Britain’s leading hospitality groups recorded year-on-year sales growth of 2.7% in November, the latest edition of the CGA RSM Hospitality Business Tracker reveals.
The like-for-like figure is marginally above Britain’s rate of inflation as measured by the Consumer Price Index, and marks the first real-terms growth since June.
It provides cautious optimism that consumers are prepared to increase their spending in restaurants, pubs, and bars over the crucial Christmas and New Year period.

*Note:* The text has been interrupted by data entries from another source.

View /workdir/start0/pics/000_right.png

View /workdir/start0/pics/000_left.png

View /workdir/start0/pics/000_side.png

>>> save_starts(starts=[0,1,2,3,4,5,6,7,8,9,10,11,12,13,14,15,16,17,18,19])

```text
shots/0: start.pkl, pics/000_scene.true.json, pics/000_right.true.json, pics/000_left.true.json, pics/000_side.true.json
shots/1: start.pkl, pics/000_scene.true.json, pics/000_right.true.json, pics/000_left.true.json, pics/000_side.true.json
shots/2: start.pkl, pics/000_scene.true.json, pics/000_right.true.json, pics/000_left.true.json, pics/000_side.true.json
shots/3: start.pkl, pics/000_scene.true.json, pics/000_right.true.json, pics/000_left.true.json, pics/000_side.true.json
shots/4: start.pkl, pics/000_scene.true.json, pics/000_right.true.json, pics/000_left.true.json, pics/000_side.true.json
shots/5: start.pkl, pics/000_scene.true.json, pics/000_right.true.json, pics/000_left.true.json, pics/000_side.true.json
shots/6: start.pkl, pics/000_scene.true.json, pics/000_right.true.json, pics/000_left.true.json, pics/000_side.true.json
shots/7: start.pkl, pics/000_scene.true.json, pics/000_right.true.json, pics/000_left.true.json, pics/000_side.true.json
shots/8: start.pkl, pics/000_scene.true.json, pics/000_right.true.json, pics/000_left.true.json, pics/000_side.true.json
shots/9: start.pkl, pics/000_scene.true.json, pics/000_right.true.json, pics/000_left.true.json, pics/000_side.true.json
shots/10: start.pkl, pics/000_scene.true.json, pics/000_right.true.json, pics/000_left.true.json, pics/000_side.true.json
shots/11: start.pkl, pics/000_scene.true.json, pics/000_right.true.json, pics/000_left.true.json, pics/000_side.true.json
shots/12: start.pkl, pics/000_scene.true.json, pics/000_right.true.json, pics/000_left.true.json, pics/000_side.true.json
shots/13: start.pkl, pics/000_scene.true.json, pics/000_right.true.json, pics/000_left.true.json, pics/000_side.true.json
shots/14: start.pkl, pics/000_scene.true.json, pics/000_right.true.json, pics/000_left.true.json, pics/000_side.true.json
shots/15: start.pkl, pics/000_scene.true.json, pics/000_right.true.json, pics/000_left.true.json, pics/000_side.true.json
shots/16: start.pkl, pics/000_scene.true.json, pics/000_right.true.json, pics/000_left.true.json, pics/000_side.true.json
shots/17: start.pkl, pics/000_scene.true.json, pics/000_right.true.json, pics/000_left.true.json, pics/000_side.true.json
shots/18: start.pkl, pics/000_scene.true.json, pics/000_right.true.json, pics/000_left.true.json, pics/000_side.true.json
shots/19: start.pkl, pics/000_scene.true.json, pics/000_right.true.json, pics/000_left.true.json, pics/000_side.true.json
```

The Tracker — produced by CGA by NIQ in partnership with RSM UK — shows total sales growth, including new venues opened during the last 12 months, stood at 4.7% in November. Managed restaurants performed best of the main hospitality segments, with like-for-like growth of 3.6%. This just topped a 3.1% increase for pub groups, which benefited from Halloween celebrations at the start of November.
Among other channels, bars continued a long run of negative numbers, with sales down by 5.3% from the same month in 2023. On-the-go venues recorded 2.8% growth.
Trading in London was slightly ahead of the rest of the country for the first time since July, the Tracker indicates. Managed groups’ November sales inside the M25 were up by 3% year-on-year, while venues beyond the M25 achieved 2.5% growth.
Budget burden
“After struggling for real-terms growth for much of the summer and autumn, November’s trading figures represent a solid if unspectacular recovery,” said Karl Chessell, director, hospitality operators and food, EMEA at CGA by NIQ.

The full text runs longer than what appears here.